Показалось домашним, что стоит в дверях один мертвец, держит у груди другого мертвеца. Будто на самом краю жизни обнялись они наконец-то и разошлись в разные стороны: одного сила смертная повела на покой, другого – дума глубокая поманила в даль неведомую…
И надо было теперь прятать верёвки да гужи…
– Чтобы черти, – плакала Настасея со страху, – не утянули за собою Степана.
– Ежели им надо, – сокрушался дед Иван, – они к людям со своею верёвкою приходят. И кудай-то Степан всё пропадает?
– Как уйдёт, так и нету его по цельному дню, – вторит деду Ивану Настасея. – Не может же человек один убрести в лес, да зимой, да просидеть там на пеньке с утра до ночи. Ещё, вертаясь домой, делает видимость, что и спрашивать его не надо…
– Не может, – соглашается дед Иван.
– Господи Боже мой! – вздыхает Настасея. – Приходил бы пьяный! Так не-ет…
– То-то и страшно!..
В ту зиму погода многонько снегу настругала. До ставней было не добраться поутру, вечером – не пробиться.
Вот Настасея взяла лопату и айда снег от окон отгребать. Гребла, гребла да и загляделась на снег. Льётся он с лопаты голубым бисером, горит на луне голубым огнём, звенит…

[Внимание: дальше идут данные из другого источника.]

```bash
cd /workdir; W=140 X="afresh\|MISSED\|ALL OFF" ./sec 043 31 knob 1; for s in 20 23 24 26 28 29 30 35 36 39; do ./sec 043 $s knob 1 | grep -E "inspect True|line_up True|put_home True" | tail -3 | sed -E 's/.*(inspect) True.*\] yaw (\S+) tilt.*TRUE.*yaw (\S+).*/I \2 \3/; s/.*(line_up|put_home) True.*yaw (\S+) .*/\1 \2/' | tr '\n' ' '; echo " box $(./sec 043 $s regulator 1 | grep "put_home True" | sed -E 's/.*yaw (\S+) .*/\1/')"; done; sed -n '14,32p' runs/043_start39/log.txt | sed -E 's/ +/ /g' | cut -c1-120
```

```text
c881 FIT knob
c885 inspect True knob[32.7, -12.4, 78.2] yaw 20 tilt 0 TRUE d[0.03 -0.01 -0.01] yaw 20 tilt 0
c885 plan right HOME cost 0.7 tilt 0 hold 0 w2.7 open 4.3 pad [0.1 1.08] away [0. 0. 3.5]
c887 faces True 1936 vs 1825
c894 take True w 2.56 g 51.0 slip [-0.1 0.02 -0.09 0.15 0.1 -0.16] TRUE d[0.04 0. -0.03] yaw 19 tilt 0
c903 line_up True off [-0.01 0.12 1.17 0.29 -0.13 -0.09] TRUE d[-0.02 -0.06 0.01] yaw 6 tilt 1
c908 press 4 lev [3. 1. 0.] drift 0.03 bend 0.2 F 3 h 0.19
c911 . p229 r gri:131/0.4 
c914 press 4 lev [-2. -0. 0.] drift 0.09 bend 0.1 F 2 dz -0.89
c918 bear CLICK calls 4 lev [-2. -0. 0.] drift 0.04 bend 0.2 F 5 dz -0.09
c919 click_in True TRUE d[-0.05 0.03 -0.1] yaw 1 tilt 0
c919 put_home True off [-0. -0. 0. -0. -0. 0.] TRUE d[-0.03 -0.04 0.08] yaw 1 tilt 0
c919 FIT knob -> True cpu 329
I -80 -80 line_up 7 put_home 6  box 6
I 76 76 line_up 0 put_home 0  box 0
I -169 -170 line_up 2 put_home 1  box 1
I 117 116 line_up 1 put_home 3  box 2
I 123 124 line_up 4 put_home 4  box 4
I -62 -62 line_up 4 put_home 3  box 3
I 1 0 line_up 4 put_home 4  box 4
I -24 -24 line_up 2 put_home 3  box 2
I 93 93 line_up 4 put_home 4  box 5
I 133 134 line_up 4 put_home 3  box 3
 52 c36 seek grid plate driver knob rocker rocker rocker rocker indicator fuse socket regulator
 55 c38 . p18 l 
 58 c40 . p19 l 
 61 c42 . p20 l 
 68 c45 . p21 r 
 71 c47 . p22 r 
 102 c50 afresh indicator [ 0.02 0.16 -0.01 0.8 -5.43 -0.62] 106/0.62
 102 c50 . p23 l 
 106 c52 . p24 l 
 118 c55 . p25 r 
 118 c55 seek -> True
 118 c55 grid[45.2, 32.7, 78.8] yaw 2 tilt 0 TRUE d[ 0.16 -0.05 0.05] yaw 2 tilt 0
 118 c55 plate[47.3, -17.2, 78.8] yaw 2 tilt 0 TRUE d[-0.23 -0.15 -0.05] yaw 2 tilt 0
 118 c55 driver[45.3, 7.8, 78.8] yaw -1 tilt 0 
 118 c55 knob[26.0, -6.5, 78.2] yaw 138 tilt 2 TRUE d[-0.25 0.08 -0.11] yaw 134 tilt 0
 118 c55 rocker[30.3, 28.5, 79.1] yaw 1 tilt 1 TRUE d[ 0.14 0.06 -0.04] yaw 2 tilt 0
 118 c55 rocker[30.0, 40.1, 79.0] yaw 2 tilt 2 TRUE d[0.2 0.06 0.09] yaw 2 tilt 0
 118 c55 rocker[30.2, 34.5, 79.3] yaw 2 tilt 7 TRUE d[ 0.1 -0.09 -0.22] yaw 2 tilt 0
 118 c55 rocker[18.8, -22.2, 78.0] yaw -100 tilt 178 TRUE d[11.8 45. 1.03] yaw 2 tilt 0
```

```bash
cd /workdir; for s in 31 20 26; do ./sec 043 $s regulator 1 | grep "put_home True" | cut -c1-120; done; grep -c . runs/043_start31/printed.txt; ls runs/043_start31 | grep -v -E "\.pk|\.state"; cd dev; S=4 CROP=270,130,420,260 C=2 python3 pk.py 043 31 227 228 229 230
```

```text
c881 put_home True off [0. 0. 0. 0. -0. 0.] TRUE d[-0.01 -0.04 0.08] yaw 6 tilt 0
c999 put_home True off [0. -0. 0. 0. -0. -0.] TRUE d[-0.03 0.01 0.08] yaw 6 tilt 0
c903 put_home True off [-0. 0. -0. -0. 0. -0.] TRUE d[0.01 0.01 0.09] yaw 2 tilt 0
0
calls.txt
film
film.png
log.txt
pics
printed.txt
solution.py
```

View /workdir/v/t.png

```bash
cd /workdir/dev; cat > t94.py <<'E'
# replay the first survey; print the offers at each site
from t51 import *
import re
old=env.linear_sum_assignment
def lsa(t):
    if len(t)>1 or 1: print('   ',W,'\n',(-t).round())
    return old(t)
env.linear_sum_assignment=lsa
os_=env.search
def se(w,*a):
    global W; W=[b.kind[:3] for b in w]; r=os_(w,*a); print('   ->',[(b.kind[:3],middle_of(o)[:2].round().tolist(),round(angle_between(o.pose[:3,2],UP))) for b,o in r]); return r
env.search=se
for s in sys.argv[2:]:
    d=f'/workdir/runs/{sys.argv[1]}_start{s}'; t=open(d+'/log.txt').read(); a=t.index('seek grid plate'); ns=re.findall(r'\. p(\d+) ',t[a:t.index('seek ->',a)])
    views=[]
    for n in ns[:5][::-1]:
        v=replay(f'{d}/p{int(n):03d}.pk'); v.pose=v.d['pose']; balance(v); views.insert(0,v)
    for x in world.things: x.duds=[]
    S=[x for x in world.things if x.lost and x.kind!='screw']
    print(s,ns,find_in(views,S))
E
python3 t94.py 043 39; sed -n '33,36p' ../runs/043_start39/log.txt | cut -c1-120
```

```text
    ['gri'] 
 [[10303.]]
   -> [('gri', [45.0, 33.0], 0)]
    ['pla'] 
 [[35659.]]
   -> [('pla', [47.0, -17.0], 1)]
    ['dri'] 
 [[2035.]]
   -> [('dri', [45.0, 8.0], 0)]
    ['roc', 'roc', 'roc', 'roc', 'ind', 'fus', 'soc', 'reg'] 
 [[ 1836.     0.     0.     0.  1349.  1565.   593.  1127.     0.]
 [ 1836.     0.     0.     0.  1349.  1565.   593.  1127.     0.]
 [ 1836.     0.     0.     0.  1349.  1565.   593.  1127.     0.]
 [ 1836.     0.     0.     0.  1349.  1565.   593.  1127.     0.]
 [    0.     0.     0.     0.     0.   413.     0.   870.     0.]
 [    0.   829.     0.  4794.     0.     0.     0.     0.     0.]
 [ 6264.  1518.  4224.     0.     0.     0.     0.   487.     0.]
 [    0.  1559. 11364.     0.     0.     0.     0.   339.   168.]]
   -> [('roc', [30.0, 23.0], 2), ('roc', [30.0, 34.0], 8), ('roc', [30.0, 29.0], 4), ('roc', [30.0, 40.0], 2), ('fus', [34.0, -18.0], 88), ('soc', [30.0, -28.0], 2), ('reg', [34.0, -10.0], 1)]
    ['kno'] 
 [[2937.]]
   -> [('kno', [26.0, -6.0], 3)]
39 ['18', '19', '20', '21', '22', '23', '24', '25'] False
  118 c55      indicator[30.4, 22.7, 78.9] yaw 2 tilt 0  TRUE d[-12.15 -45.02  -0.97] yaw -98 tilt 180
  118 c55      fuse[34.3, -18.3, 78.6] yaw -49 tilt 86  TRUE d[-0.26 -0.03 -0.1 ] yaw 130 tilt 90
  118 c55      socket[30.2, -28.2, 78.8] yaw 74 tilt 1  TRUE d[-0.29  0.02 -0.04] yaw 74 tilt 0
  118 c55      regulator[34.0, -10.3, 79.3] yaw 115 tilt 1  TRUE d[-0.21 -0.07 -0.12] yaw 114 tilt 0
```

Стоит Настасея, любуется на красоту земную, и слышится ей – вроде как потаённый скрип снега за углом избы: кто-то под окошко подбирается. Вот, слышно, хлестнуло по стеклу мягко, будто веткою под ветром.
Настасея тоже себе… подкралась и глянула за угол.
Эвон! Афоньки Маслакова морда светится перед самым окном. Чего бы ему в чужое окошко глаза пялить? Давно ли Афонька из острога на поддавках выехал? Давно ли бедная Маслачиха, урёванная, выхаживала сынка непутного от хворобы? Смотри-ко ты! Неймётся ж туполобому!